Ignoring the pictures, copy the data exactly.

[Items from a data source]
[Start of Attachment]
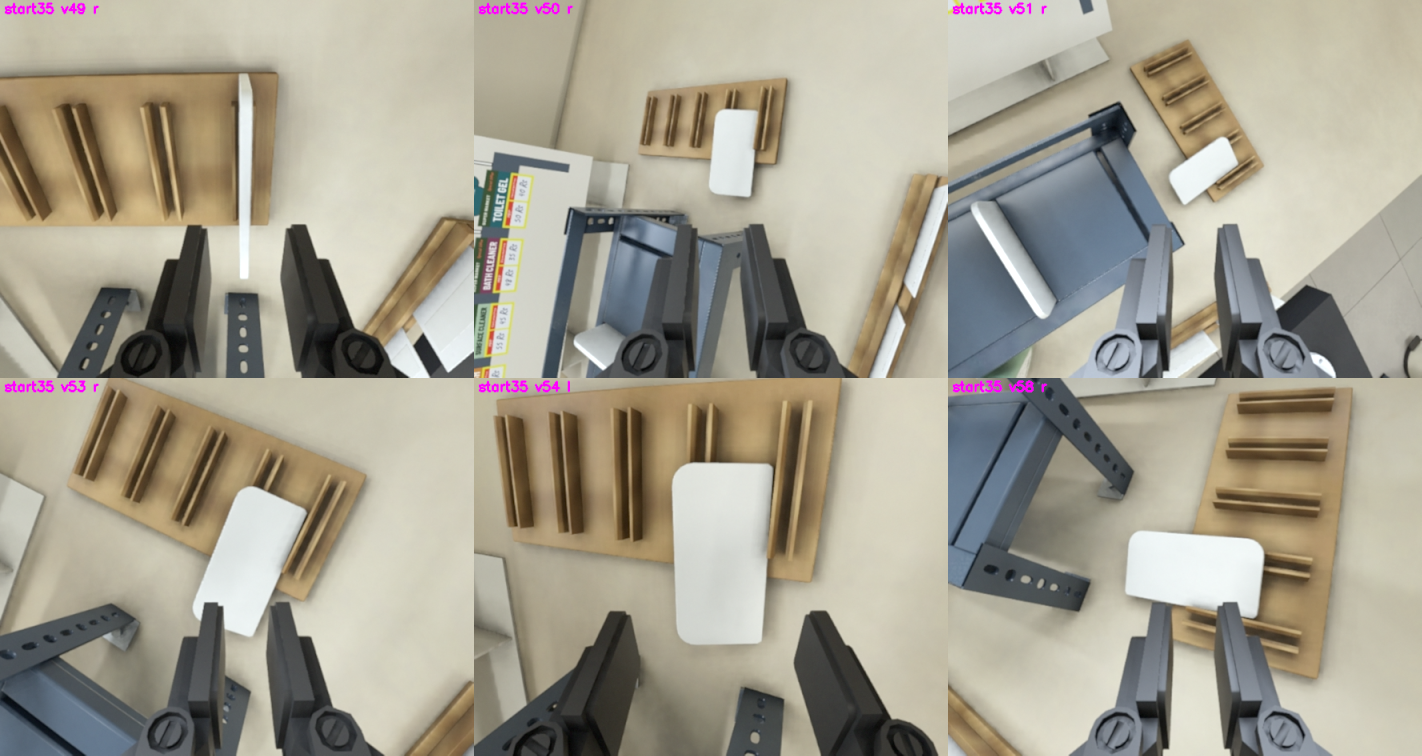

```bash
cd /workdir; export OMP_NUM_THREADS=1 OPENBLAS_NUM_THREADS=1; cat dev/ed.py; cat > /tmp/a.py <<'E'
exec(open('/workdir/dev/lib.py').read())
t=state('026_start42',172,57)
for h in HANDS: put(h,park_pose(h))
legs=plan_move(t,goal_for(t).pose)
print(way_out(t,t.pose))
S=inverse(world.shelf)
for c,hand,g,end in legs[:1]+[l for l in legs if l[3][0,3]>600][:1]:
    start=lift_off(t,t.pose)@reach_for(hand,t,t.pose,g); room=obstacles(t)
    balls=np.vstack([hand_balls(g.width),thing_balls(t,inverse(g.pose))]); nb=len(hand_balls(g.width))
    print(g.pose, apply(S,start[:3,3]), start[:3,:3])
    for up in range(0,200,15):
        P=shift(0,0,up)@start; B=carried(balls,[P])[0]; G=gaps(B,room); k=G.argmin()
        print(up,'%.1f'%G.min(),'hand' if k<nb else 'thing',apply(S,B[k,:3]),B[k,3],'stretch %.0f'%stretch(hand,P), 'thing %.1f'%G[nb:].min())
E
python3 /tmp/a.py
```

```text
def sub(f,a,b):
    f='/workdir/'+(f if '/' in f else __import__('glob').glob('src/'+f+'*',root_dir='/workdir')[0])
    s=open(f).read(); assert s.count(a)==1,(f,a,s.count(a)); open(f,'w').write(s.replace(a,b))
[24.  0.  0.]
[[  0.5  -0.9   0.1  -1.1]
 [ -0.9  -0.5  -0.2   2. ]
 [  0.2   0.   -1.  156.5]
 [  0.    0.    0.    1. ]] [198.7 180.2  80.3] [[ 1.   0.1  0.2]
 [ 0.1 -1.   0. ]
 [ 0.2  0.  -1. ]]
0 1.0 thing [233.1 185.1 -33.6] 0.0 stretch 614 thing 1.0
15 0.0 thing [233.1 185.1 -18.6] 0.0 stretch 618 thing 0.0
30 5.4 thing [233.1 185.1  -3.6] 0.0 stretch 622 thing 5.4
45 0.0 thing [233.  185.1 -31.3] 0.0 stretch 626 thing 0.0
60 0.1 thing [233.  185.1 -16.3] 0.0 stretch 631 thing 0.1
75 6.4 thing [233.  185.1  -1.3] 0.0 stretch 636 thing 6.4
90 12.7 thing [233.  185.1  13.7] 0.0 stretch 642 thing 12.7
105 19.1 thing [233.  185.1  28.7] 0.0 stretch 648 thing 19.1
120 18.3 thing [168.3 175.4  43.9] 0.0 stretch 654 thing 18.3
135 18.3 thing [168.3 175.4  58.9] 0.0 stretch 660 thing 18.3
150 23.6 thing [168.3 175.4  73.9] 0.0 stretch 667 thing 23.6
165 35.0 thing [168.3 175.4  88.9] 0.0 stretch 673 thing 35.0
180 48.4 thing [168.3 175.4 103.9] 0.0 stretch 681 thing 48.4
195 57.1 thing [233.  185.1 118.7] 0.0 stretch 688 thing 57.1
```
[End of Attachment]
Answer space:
```bash
cd /workdir; export OMP_NUM_THREADS=1 OPENBLAS_NUM_THREADS=1; cat dev/ed.py; cat > /tmp/a.py <<'E'
exec(open('/workdir/dev/lib.py').read())
t=state('026_start42',172,57)
for h in HANDS: put(h,park_pose(h))
legs=plan_move(t,goal_for(t).pose)
print(way_out(t,t.pose))
S=inverse(world.shelf)
for c,hand,g,end in legs[:1]+[l for l in legs if l[3][0,3]>600][:1]:
    start=lift_off(t,t.pose)@reach_for(hand,t,t.pose,g); room=obstacles(t)
    balls=np.vstack([hand_balls(g.width),thing_balls(t,inverse(g.pose))]); nb=len(hand_balls(g.width))
    print(g.pose, apply(S,start[:3,3]), start[:3,:3])
    for up in range(0,200,15):
        P=shift(0,0,up)@start; B=carried(balls,[P])[0]; G=gaps(B,room); k=G.argmin()
        print(up,'%.1f'%G.min(),'hand' if k<nb else 'thing',apply(S,B[k,:3]),B[k,3],'stretch %.0f'%stretch(hand,P), 'thing %.1f'%G[nb:].min())
E
python3 /tmp/a.py
```

```text
def sub(f,a,b):
    f='/workdir/'+(f if '/' in f else __import__('glob').glob('src/'+f+'*',root_dir='/workdir')[0])
    s=open(f).read(); assert s.count(a)==1,(f,a,s.count(a)); open(f,'w').write(s.replace(a,b))
[24.  0.  0.]
[[  0.5  -0.9   0.1  -1.1]
 [ -0.9  -0.5  -0.2   2. ]
 [  0.2   0.   -1.  156.5]
 [  0.    0.    0.    1. ]] [198.7 180.2  80.3] [[ 1.   0.1  0.2]
 [ 0.1 -1.   0. ]
 [ 0.2  0.  -1. ]]
0 1.0 thing [233.1 185.1 -33.6] 0.0 stretch 614 thing 1.0
15 0.0 thing [233.1 185.1 -18.6] 0.0 stretch 618 thing 0.0
30 5.4 thing [233.1 185.1  -3.6] 0.0 stretch 622 thing 5.4
45 0.0 thing [233.  185.1 -31.3] 0.0 stretch 626 thing 0.0
60 0.1 thing [233.  185.1 -16.3] 0.0 stretch 631 thing 0.1
75 6.4 thing [233.  185.1  -1.3] 0.0 stretch 636 thing 6.4
90 12.7 thing [233.  185.1  13.7] 0.0 stretch 642 thing 12.7
105 19.1 thing [233.  185.1  28.7] 0.0 stretch 648 thing 19.1
120 18.3 thing [168.3 175.4  43.9] 0.0 stretch 654 thing 18.3
135 18.3 thing [168.3 175.4  58.9] 0.0 stretch 660 thing 18.3
150 23.6 thing [168.3 175.4  73.9] 0.0 stretch 667 thing 23.6
165 35.0 thing [168.3 175.4  88.9] 0.0 stretch 673 thing 35.0
180 48.4 thing [168.3 175.4 103.9] 0.0 stretch 681 thing 48.4
195 57.1 thing [233.  185.1 118.7] 0.0 stretch 688 thing 57.1
```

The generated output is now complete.